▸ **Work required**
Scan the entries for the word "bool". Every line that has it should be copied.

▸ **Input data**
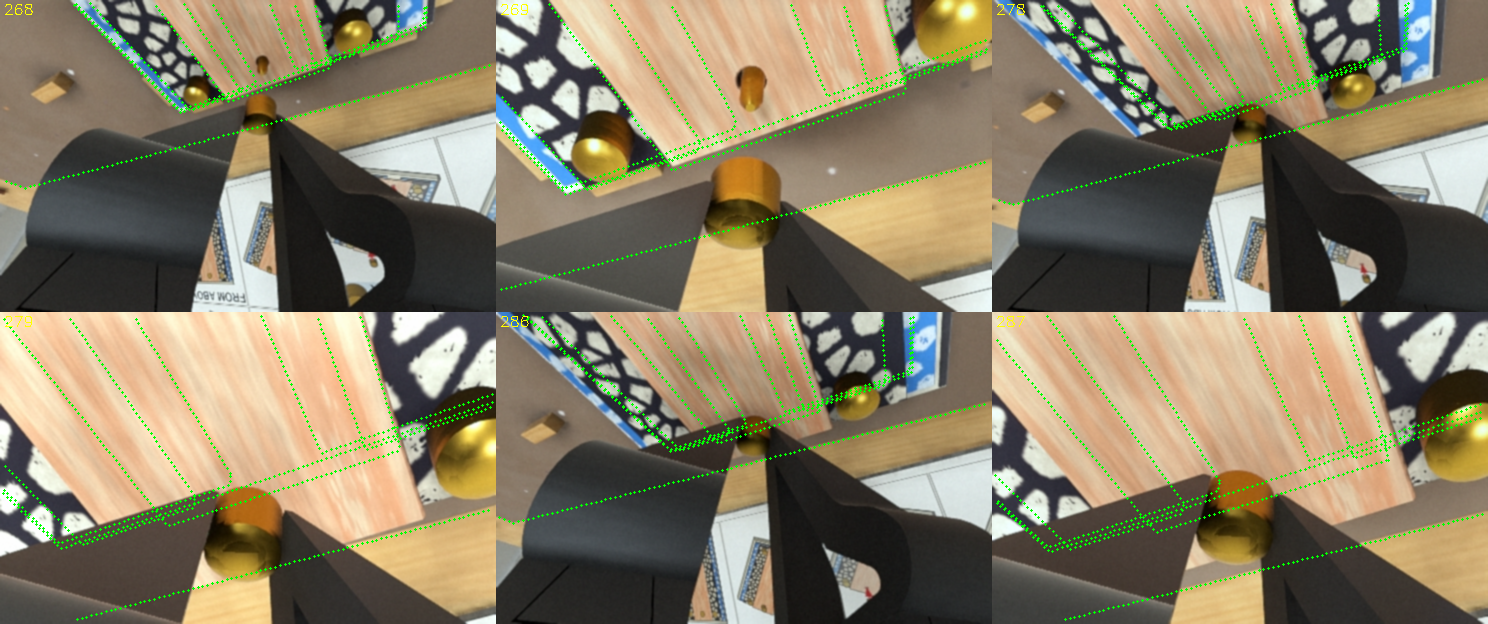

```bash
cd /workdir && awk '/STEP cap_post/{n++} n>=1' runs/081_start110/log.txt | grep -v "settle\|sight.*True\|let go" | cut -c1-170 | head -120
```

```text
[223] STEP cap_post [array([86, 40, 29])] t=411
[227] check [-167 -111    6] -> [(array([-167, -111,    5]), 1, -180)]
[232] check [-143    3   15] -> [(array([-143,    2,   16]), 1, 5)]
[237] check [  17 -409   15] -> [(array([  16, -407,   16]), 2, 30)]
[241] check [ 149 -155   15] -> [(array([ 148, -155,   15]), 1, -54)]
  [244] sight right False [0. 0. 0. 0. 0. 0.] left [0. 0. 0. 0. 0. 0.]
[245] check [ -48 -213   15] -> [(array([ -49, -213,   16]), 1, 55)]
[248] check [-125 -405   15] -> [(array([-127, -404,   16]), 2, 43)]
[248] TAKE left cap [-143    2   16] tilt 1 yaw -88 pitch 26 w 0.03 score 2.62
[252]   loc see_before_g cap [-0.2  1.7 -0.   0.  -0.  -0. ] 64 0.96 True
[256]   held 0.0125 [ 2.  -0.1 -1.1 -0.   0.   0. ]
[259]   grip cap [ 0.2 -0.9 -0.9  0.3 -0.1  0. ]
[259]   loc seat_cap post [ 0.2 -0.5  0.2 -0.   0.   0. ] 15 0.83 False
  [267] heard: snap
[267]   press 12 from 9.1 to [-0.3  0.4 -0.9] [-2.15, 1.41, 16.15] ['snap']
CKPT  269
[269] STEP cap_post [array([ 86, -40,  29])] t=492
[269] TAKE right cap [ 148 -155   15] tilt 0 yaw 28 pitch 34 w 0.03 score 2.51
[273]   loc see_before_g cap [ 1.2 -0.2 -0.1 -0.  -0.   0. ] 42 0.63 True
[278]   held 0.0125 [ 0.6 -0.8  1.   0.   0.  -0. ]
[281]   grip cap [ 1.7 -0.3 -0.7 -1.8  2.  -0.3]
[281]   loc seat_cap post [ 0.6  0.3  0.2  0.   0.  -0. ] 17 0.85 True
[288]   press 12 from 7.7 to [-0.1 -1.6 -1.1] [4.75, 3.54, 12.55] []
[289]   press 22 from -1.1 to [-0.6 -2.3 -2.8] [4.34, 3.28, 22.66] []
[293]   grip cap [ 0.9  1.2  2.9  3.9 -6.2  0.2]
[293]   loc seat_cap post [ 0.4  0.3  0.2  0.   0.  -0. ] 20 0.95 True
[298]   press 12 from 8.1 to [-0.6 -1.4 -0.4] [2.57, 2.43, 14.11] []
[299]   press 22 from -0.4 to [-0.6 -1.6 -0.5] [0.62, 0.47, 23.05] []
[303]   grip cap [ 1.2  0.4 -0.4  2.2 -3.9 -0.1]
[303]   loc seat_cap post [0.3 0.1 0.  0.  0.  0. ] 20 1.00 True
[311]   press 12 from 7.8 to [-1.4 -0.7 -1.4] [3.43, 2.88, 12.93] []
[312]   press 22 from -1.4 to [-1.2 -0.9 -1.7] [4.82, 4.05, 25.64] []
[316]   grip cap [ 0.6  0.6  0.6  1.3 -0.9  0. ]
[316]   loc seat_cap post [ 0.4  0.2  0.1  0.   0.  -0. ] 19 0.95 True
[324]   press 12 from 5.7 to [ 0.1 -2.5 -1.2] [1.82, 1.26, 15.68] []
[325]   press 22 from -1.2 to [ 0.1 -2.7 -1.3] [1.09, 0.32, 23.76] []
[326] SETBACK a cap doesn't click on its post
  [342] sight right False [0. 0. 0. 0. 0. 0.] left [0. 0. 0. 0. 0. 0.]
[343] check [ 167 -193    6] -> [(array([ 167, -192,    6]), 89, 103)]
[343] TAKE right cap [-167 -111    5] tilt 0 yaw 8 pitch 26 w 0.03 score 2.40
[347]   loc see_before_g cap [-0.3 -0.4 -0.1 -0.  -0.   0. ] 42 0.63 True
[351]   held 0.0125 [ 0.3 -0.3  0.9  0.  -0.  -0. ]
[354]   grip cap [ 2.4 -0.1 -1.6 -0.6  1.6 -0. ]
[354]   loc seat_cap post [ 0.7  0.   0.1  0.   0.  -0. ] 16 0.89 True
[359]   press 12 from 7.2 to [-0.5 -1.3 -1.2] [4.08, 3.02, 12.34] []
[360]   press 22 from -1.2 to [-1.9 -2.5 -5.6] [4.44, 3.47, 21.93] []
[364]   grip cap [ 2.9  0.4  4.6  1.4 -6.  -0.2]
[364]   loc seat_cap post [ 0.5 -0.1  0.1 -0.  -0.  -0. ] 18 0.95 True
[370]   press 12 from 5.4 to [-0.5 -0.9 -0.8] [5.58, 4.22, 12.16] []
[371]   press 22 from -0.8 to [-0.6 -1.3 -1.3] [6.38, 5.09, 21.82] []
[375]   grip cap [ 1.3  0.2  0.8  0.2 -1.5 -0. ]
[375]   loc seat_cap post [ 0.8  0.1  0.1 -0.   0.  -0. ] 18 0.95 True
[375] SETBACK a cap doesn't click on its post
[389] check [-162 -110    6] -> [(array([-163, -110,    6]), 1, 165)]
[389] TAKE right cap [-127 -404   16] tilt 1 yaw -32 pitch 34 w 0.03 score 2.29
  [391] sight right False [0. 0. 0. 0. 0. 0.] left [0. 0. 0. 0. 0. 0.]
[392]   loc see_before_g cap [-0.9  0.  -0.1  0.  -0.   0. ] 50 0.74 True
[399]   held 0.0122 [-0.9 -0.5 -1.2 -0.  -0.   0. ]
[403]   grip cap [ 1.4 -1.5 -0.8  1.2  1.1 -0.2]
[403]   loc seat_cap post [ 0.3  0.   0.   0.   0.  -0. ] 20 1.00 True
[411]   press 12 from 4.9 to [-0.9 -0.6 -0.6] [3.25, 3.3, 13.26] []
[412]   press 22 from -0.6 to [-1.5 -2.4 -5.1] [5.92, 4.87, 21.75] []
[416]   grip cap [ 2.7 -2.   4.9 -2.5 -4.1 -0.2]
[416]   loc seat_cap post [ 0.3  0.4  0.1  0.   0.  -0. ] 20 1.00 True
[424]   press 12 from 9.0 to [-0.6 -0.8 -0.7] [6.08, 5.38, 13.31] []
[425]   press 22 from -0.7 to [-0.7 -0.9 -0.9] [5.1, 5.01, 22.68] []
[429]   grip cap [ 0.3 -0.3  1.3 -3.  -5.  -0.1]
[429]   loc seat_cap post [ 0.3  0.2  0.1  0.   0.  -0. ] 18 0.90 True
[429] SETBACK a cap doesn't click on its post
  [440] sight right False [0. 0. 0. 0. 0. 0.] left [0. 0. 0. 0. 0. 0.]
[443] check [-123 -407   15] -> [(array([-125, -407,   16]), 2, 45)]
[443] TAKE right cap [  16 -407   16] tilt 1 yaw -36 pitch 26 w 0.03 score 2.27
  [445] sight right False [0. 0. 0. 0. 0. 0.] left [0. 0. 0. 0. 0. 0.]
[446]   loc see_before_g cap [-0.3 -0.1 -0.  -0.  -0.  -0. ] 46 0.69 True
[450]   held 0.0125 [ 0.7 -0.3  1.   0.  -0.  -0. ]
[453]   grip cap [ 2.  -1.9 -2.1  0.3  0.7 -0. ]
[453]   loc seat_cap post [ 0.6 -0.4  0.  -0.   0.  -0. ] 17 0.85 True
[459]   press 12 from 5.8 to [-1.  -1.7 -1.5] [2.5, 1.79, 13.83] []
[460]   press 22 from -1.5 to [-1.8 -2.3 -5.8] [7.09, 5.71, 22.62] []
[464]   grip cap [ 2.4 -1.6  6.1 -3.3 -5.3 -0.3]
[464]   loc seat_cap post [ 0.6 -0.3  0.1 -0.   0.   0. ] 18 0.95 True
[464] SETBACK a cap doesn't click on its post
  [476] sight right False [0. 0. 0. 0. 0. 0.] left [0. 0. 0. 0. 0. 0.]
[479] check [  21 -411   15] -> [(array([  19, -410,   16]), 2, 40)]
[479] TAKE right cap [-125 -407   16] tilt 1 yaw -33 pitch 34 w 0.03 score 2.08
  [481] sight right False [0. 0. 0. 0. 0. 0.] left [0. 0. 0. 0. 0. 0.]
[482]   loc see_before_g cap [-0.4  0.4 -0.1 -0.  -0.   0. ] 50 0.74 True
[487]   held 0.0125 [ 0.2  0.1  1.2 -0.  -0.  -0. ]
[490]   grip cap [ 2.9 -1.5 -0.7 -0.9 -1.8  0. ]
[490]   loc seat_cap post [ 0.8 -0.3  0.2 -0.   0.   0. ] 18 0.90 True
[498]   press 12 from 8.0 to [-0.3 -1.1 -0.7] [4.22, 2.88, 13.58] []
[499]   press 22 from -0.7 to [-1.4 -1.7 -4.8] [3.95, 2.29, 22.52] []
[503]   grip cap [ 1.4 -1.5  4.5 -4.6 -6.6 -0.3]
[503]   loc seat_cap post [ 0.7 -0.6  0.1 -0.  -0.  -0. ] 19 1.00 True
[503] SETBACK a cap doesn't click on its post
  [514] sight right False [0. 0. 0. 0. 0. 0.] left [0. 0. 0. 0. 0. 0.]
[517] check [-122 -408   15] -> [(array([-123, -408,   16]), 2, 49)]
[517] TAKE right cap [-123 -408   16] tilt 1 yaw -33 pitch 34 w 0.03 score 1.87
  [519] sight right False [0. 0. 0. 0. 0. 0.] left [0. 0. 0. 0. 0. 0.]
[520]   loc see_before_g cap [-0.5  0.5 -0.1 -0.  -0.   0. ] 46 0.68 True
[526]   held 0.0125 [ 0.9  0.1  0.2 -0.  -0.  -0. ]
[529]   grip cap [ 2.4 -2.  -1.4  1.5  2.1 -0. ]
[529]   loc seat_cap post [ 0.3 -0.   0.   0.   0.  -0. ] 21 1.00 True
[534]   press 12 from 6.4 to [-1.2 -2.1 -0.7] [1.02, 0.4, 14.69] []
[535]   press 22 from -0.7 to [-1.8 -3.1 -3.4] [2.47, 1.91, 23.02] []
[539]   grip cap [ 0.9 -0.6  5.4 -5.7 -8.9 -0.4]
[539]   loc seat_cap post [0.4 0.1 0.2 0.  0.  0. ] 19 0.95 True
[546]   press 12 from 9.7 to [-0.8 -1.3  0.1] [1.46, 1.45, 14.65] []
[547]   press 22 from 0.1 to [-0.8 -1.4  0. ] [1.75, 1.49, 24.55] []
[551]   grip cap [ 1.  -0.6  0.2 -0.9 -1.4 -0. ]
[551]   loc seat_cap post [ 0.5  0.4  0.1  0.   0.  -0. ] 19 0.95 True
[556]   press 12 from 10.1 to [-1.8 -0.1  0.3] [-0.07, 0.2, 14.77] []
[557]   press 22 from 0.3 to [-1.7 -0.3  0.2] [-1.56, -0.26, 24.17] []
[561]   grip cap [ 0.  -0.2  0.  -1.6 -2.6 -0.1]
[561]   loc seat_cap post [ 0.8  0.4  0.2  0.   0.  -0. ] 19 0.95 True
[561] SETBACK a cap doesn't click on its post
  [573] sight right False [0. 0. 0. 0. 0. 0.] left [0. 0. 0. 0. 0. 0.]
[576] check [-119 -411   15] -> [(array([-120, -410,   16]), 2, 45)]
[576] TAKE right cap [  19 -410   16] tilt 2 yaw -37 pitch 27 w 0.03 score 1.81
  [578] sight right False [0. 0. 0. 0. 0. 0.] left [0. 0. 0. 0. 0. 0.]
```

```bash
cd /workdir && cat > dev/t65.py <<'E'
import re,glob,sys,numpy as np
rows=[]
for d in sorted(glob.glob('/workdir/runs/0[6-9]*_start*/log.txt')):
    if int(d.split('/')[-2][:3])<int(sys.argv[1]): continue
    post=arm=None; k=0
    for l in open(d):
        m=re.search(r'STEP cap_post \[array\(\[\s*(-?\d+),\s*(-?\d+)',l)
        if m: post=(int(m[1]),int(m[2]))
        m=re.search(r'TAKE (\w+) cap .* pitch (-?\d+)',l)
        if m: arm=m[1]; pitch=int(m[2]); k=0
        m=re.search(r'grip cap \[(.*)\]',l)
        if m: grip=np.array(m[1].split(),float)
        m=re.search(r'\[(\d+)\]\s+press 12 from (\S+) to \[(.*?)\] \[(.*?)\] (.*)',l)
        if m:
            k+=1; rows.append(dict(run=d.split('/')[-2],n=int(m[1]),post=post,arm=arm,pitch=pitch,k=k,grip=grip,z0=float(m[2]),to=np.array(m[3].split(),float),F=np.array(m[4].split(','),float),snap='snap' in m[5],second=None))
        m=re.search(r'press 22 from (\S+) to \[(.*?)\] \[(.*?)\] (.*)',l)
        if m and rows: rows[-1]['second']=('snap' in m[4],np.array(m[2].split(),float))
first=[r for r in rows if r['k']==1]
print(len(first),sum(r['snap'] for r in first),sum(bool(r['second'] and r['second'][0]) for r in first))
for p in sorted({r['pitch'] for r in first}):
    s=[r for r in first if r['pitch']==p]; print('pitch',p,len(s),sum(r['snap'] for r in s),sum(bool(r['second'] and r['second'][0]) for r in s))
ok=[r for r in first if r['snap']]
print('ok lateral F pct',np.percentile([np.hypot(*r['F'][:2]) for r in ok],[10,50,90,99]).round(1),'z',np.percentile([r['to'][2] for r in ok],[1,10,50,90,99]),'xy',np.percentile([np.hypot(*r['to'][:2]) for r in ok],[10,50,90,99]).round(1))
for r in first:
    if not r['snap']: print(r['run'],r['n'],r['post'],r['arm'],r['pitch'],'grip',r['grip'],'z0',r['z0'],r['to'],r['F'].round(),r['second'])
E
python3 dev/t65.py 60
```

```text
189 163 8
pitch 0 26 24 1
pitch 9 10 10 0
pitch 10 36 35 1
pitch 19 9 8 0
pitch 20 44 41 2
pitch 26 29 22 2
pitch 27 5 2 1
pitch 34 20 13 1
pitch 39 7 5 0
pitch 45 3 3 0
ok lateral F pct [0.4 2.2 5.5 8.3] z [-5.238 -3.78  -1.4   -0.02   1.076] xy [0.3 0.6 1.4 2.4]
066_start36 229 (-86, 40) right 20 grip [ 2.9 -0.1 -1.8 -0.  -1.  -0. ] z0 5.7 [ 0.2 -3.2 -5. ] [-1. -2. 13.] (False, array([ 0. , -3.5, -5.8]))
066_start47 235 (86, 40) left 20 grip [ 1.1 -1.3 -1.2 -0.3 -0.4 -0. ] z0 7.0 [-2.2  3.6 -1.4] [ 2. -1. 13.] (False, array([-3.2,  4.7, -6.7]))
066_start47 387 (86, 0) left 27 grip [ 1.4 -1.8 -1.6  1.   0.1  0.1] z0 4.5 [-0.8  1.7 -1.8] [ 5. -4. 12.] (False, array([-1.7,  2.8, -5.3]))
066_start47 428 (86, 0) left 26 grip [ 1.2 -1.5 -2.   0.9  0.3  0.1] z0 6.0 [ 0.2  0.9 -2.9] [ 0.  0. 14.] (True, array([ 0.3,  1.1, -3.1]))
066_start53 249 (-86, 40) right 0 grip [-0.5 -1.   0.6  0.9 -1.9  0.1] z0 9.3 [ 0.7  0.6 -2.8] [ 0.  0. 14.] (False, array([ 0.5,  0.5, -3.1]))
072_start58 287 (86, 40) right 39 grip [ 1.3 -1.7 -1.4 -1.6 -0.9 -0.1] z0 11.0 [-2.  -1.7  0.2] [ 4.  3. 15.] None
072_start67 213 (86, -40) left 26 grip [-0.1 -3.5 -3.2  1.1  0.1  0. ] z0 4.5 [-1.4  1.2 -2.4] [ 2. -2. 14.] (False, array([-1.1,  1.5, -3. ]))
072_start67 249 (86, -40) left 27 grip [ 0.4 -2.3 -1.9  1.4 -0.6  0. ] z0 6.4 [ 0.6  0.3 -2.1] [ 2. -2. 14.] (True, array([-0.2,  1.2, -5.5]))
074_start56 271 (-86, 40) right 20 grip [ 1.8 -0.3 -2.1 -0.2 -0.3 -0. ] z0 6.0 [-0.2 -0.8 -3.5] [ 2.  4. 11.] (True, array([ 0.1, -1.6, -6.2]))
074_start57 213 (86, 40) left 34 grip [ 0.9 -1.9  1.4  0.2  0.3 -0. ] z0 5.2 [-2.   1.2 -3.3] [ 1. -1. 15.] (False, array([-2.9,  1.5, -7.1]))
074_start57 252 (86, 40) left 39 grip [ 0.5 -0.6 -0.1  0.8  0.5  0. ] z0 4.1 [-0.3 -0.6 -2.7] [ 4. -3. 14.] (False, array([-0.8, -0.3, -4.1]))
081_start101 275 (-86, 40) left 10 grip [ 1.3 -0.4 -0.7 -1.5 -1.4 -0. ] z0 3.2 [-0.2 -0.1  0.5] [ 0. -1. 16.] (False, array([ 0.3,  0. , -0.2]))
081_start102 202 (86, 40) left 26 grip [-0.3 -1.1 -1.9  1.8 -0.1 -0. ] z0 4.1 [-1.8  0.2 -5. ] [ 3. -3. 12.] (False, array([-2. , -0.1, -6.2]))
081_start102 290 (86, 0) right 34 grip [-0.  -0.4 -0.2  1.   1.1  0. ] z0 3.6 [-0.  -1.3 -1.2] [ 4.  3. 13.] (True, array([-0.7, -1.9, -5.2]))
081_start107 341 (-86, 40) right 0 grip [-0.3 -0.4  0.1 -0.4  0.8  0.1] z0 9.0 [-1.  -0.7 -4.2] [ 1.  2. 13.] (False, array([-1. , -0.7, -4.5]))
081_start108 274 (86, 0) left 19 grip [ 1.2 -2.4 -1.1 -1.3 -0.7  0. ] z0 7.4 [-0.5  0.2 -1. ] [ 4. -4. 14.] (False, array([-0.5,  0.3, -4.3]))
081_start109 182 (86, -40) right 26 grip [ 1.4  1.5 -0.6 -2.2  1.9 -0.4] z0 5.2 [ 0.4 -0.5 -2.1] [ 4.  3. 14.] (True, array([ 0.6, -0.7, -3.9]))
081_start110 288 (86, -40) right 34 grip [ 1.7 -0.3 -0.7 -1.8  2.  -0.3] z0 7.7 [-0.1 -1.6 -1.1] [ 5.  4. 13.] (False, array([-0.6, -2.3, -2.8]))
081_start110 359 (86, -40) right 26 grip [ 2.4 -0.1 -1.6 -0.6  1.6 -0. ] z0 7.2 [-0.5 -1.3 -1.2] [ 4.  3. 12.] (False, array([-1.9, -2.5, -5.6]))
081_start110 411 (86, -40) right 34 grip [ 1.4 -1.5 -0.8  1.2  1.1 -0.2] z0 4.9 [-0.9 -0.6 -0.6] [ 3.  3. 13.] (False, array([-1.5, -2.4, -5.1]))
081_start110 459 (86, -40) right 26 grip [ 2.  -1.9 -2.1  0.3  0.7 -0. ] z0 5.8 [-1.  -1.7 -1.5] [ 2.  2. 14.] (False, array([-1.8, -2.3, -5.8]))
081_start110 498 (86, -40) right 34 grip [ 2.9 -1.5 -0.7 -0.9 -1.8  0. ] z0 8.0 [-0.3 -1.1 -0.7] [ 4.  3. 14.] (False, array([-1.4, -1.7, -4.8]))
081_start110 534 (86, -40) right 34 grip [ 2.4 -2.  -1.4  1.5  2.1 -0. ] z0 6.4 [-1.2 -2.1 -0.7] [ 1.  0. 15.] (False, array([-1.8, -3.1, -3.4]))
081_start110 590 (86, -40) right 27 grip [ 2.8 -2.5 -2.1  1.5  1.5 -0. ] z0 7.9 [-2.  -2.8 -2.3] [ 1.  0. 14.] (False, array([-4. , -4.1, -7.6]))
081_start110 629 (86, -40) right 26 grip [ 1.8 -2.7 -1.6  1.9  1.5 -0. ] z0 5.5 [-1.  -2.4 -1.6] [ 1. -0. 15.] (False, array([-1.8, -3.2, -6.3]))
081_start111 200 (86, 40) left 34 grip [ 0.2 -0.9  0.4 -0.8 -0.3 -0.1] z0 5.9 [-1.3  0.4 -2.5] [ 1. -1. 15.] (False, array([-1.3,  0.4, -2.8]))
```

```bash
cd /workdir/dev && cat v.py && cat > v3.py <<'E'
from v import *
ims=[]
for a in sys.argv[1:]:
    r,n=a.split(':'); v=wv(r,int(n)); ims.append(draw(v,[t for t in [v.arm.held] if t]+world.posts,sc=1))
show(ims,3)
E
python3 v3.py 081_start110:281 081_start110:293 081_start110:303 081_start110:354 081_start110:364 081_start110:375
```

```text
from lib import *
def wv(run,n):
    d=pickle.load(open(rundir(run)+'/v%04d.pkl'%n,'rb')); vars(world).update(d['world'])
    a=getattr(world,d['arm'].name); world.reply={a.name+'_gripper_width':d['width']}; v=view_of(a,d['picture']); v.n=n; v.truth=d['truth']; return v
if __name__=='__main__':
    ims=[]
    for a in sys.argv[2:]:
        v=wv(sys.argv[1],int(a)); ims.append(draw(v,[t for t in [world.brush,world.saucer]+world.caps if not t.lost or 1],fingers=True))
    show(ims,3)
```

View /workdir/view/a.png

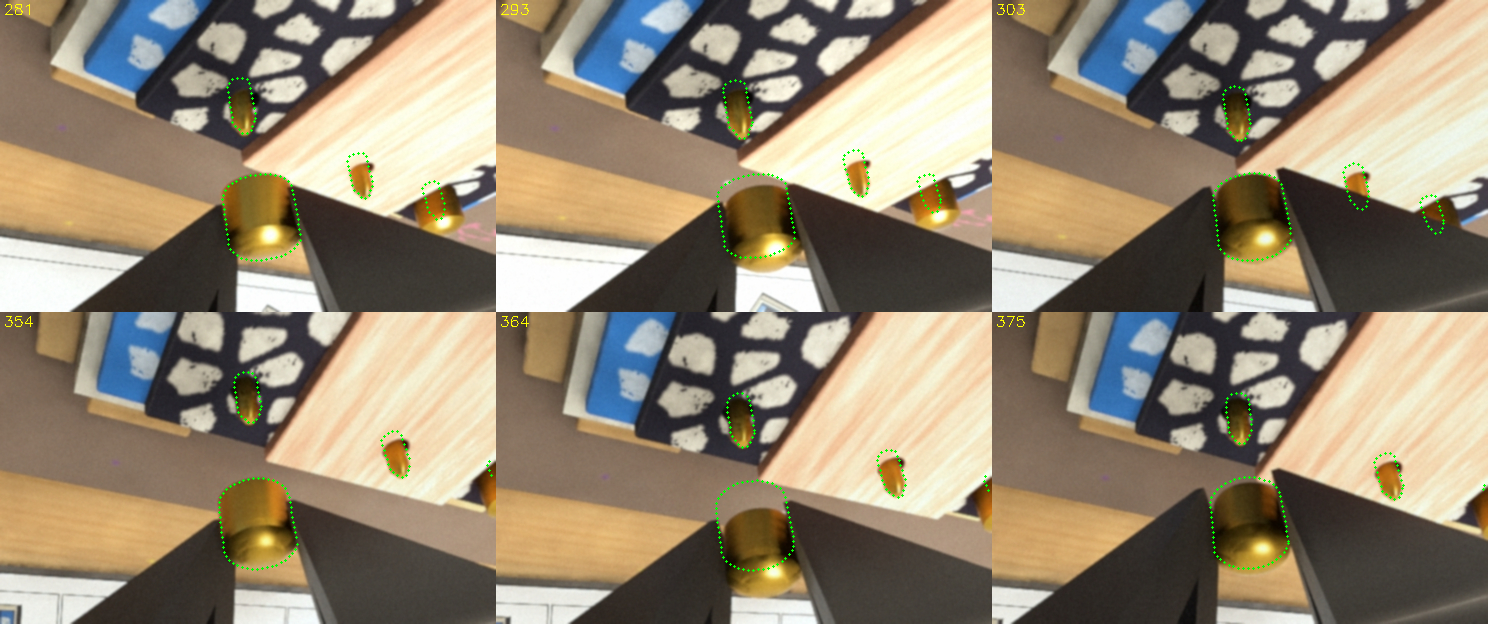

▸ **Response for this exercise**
print(len(first),sum(r['snap'] for r in first),sum(bool(r['second'] and r['second'][0]) for r in first))
    s=[r for r in first if r['pitch']==p]; print('pitch',p,len(s),sum(r['snap'] for r in s),sum(bool(r['second'] and r['second'][0]) for r in s))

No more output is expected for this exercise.